IMG_1424ESU Cab Control DCC System, finally ready to come out of the box.

And, after I started testing with the Command Control, chaos… the track would not stay on at all, the second I put a locomotive on the tracks, the power light on the handheld control flashed from green to red. Sometimes, pressing the start button wouldn’t even turn the power on. It appeared, that despite everything…the Gremlins were back!!!

GremlinsGremlins!!! And not the cute gremlins like Mogwai, but the nasty monstrous kind that show up when you get them wet and feed them after midnight…

By this point, I had been working for almost 10 hours mostly at awkward angles reaching beneath the benchwork to do wiring. It was time to quit before I lost my temper and did anything I’d regret later. It took a few days to figure things out, and the breakthrough could probably have been found sooner if I’d turned to the internet, but the proverbial “a-ha” moment was when I tried to turn on the CabControl connected to a single piece of flex track just to make sure the base station was working, when that shut down immediately, I realized I wasn’t necessarily searching for a wiring short on the layout, but something else.

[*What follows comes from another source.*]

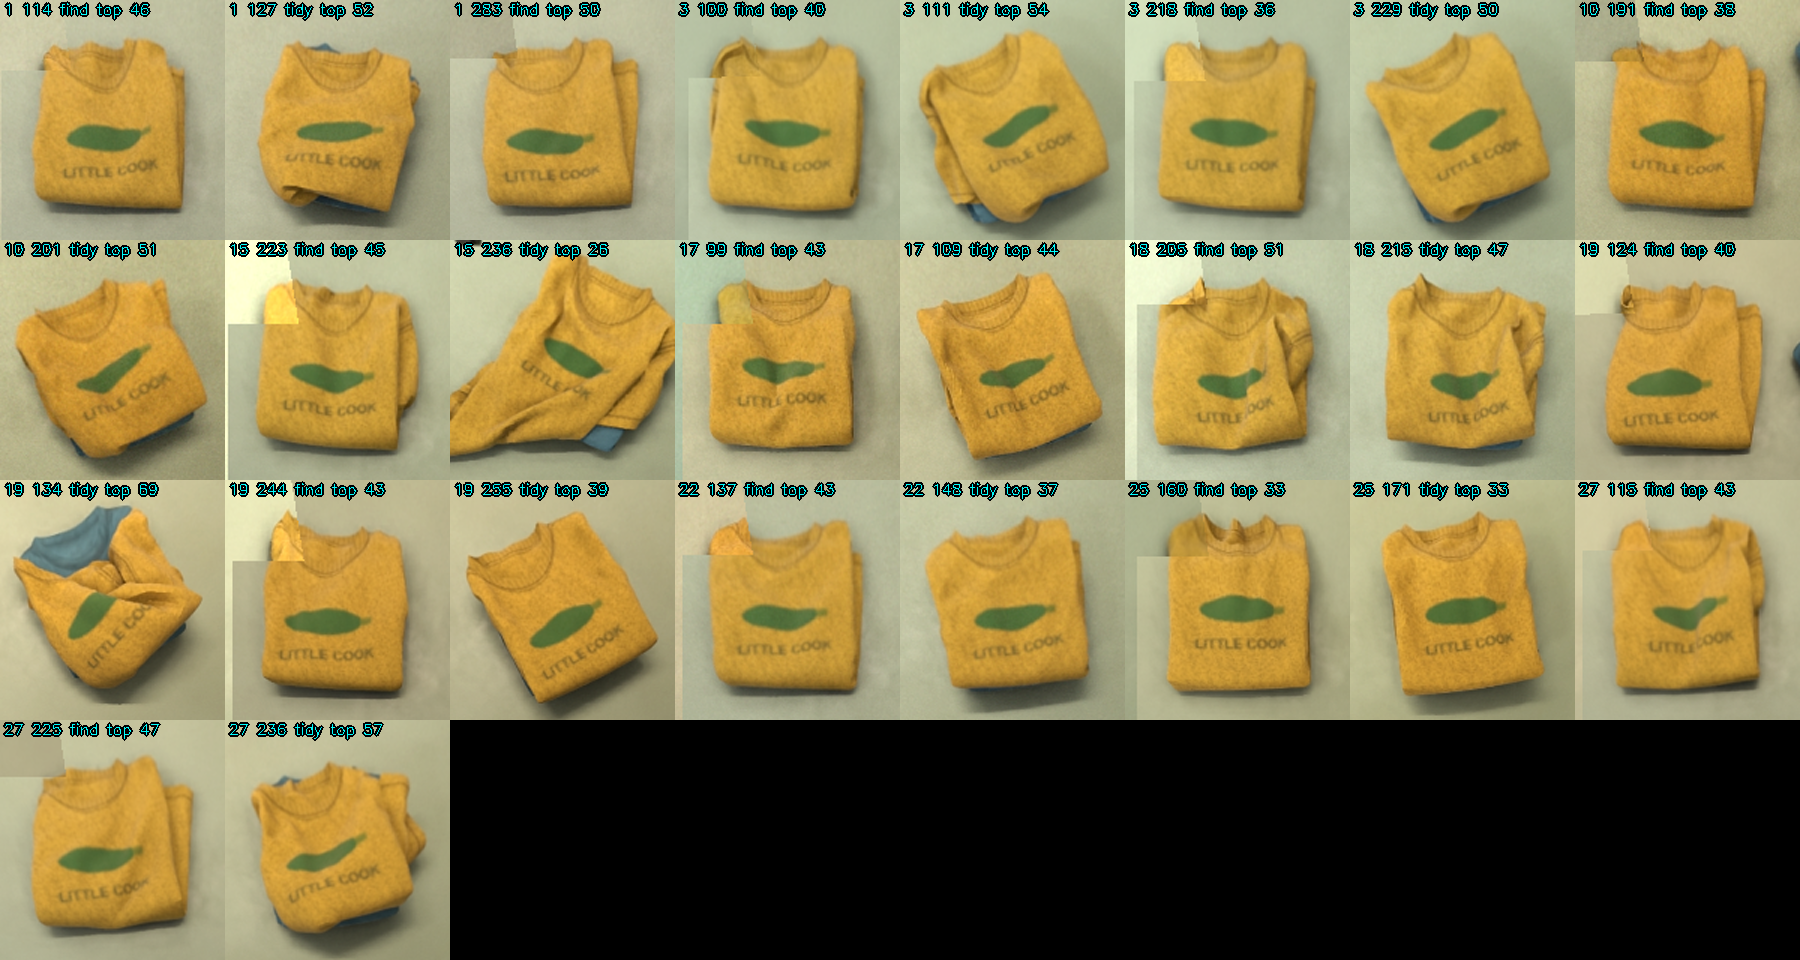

I had set the ESU power supply set up and the variable voltage know as advised in their manual for HO Scale, my findings from that are, the supply as instructed doesn’t deliver enough juice to run even a small layout like mine. Turning the power supply up a little bit, and almost all my short outs disappeared.

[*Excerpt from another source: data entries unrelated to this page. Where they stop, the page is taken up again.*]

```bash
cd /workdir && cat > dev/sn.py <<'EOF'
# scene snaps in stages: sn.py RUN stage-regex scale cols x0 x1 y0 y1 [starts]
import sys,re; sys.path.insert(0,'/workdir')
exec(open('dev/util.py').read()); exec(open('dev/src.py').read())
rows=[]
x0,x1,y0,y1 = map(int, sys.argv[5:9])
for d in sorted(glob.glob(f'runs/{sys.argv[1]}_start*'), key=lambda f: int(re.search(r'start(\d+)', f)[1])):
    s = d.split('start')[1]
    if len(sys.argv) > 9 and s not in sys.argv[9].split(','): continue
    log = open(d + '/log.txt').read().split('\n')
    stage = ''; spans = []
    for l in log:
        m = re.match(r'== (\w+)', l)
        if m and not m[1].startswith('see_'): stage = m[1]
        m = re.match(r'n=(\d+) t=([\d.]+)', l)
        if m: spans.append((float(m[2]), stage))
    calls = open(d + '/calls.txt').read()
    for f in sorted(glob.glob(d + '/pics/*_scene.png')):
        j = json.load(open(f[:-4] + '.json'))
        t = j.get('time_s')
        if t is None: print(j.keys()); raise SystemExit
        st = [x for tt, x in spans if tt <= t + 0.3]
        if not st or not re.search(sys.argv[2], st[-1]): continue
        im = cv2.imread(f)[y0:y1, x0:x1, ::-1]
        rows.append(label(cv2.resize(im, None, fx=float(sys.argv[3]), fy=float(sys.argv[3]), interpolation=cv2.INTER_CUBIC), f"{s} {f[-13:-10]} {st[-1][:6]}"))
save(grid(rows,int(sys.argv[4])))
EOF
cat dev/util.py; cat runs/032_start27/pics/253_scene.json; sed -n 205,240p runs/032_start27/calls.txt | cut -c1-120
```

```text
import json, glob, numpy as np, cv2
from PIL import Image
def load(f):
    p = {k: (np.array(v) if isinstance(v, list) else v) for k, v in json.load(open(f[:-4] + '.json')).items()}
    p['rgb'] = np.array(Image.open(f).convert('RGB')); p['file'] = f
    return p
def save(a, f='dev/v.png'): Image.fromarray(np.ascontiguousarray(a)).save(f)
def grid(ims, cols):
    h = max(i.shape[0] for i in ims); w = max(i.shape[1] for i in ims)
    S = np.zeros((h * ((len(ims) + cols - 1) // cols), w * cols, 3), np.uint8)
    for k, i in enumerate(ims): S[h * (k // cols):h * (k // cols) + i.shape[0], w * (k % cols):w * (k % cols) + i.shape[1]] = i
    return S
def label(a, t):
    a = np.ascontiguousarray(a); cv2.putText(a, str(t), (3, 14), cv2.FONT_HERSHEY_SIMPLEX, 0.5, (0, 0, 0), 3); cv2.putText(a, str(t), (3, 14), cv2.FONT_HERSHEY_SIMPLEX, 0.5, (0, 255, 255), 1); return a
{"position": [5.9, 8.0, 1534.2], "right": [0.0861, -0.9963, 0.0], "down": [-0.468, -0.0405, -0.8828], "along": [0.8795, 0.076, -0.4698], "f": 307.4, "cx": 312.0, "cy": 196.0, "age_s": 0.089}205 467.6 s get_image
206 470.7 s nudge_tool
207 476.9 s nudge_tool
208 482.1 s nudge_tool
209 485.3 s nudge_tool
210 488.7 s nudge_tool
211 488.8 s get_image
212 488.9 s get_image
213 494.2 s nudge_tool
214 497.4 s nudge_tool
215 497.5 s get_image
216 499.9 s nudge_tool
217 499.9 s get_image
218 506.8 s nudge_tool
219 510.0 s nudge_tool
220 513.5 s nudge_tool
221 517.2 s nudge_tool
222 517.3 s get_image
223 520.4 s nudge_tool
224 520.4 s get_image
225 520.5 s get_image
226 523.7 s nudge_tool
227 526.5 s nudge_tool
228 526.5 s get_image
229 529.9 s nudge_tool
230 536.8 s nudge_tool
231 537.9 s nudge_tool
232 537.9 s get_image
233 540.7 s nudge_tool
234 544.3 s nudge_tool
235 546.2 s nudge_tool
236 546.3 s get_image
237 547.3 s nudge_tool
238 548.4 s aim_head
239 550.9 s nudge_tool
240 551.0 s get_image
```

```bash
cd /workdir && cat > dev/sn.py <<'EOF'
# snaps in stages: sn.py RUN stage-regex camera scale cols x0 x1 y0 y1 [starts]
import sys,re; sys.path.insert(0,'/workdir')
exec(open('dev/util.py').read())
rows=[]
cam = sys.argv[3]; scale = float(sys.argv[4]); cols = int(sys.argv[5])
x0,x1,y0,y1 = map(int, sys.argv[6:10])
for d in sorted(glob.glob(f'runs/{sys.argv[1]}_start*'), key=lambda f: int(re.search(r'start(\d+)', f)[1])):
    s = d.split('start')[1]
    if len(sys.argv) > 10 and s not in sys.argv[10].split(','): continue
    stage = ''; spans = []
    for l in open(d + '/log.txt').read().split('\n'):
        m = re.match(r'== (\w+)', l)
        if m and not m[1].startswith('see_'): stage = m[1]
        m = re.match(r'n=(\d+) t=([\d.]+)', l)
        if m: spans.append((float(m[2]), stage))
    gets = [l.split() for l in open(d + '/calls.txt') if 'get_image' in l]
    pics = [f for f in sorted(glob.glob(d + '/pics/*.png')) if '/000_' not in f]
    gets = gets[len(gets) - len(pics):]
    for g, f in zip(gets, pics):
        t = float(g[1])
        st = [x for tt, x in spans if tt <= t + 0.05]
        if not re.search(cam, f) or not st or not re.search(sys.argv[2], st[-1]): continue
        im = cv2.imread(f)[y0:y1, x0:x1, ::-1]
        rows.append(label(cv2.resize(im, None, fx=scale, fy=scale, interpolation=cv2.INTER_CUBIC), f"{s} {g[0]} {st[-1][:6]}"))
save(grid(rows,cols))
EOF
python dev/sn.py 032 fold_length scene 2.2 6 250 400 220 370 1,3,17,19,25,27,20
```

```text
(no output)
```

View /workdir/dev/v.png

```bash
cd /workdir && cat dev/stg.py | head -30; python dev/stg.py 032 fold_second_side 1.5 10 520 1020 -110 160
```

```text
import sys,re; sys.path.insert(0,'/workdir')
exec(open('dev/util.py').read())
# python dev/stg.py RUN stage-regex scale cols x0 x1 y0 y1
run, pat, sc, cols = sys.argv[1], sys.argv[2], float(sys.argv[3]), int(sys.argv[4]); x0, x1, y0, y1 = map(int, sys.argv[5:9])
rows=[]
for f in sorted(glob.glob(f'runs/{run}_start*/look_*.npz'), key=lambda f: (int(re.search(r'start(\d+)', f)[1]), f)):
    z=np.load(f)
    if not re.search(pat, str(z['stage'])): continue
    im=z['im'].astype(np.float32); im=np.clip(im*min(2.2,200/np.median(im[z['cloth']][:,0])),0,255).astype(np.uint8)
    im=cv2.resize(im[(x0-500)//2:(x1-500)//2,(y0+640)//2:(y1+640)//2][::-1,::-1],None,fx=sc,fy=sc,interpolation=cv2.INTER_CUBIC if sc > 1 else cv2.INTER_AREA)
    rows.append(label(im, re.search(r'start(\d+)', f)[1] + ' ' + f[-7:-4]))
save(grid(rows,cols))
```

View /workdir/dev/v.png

Testing a variety of motive power across the layout. Finally some success. And achieving one of my goals, running a train across the layout on its own power without it shutting off (derailments are another story)

I was still finding little shorts and issues on the frogs with the layout shorting out, it appears that this has been solved by just turning up the power a little bit more from the supply. The best part of this, is that I was able to get the railroad re-wired up after cutting connections when Gremlin hunting, have it powered up and going to host visitors on Saturday morning, which I completely forgot to take pictures of! A friend was hosting an operation session/party/modellers meet Saturday afternoon/evening, and two out of town visitors were in Toronto for the weekend. Chris Mears from Dartmouth Nova Scotia, and Matthieu Lachance (and more here) from Quebec City were over along with regular visitor and layout building helper extraordinaire Trevor Marshall. We didn’t run any kind of scheme, we just talked about the layout, the prototype, the design concept, and banged some cars about, mostly without problems. A nice feeling, and the opposite to a lot of “Trains are Stupid” evenings of the past week or so trying to make sense of the wiring side of the hobby. Now, onwards with running trains back and forth looking for anything that causes derailments, power offs or any other unexpected behaviour for the next few weeks. During this time I’ll get some work done advancing the start of the structures to be ready for doing scenery once I am satisfied with the tracks operation.